Although it’s billed as a memoir and structured in a very loose way around some life experiences of its author, this rather wonderful book by Dominic Dromgoole, currently the Artistic Director of the Globe Theatre, is really more of a livre de pensees about William Shakespeare and why he matters. In a series of short anecdotal chapters, Dromgoole examines why it is that Shakespeare and his work have endured so integrally and immediately in countries all over the world – even in the most repressive societies, his work is impregnable, impervious to censorship (“it would be like banning music”), and provides a crucial, unassailable voice for the rebel and the disenfranchised against tyrants and corrupted leadership – and why they are still the ultimate touchstone not only for our cultural identity, but for our understanding of the world and its workings and ultimately of our own flawed and beautiful humanity. Dromgoole’s relationship with the Bard as a reader, actor and director is deeply personal and strongly opinionated, and he can at times get just a bit up himself, as the British like to say, but by and large the opinions and theories he puts forward are backed up by careful thought, personal experience, and an ability to recognize an emotional truth when he feels one. In many cases he articulates beautifully and forcefully (to say the least) what many of us who work in theatre also feel to be so – for example:
“The sickness in English Shakespeare production, and in English theatre, is where a director chooses a style for a play and then relentlessly forces everything to fit. Find a world for the play and make it consistent, these halfwits spout. It is the revenge of the stupid on the beautiful. If you look at the world around you, you see no consistent style, no uniformity. People can be a bit two-dimensional; some can be complex; some are cut in an antique mould; some are loose and modern. If I look at a theatre audience, I see a teeming confusion of styles and types all co-existing together. So why present them with a life less interesting than their own? The world is not consistent. Why should the theatre be? Shakespeare understood this more than any other…He invited everyone to the party: he didn’t try to create a salon for like-minded types…He mixes and matches. A good production will play each strain as it is. A bad one will try to make it all one.”
Voluble, often poetic and occasionally outrageous as only an Irishman in full spate can be, Dromgoole is a passionate, entertaining and intelligent companion, and I can’t do better than to leave you with this quotation from the introductory section of the book. If this makes you tear up, then this is a must-read for you!
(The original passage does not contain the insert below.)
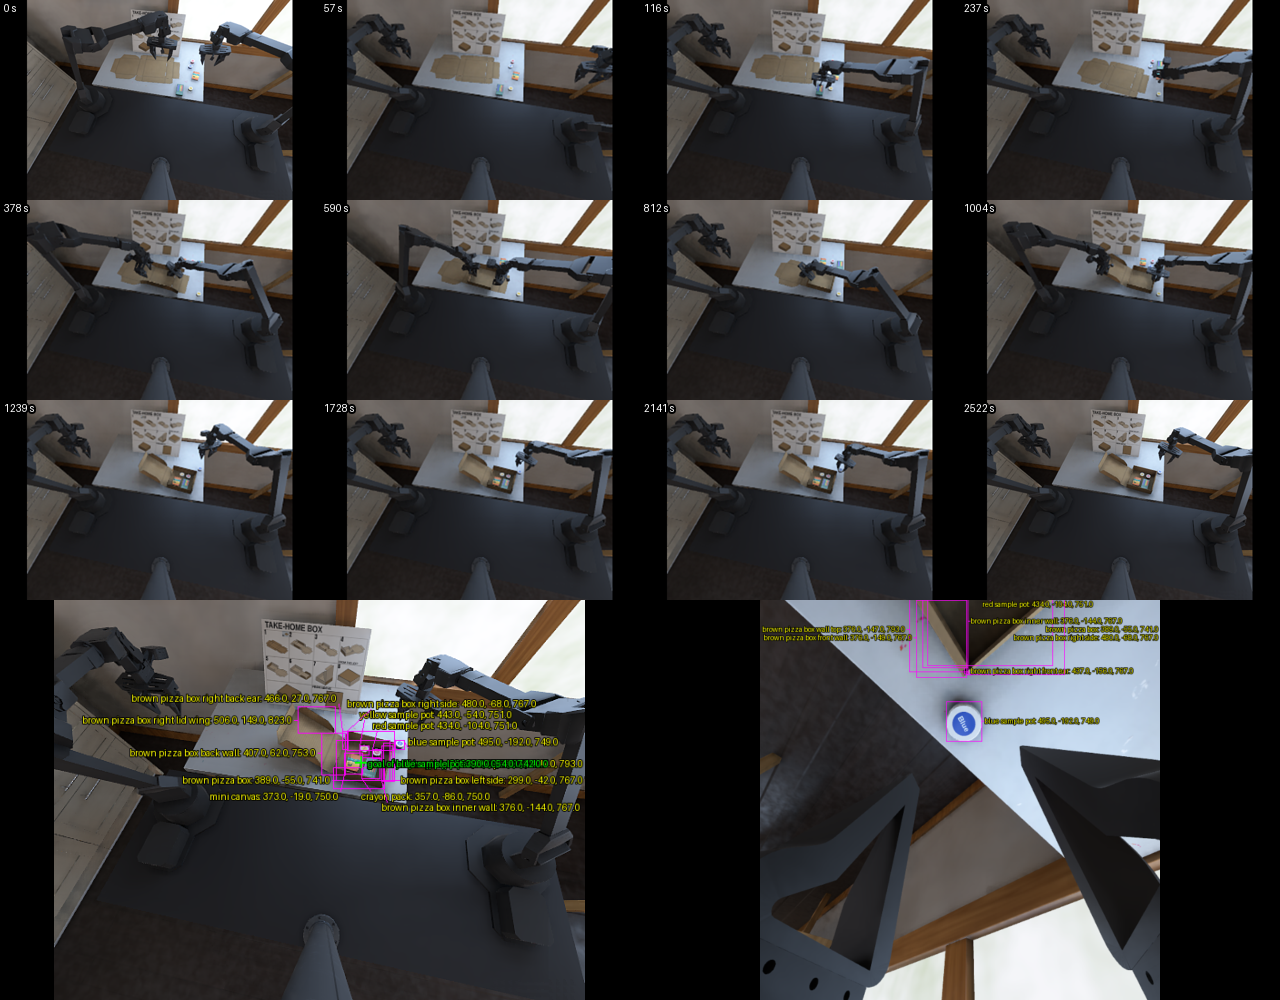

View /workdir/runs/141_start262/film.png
“Wherever it is, whether in home, school, shop, workplace, yacht, airplane, or space rocket, The Complete Works has the most remarkable effect. It lends weight and ballast to its surroundings. It works like a benign bomb hurling out, not destruction, but invisible waves of laughter and wisdom and cultural and human value. It animates every object in its vicinity with an extra preciousness, and an extra worth…When I hear a bad, old-school actor bombasting his way through it, it sounds like lazy, stupid violence. When I hear an arrogant youth break it up into television mutters, it breaks my heart they are so many miles beneath what they are feigning to be above. But when it is spoken in a warm, steady, human voice, with accuracy and with love, then I feel at home again.”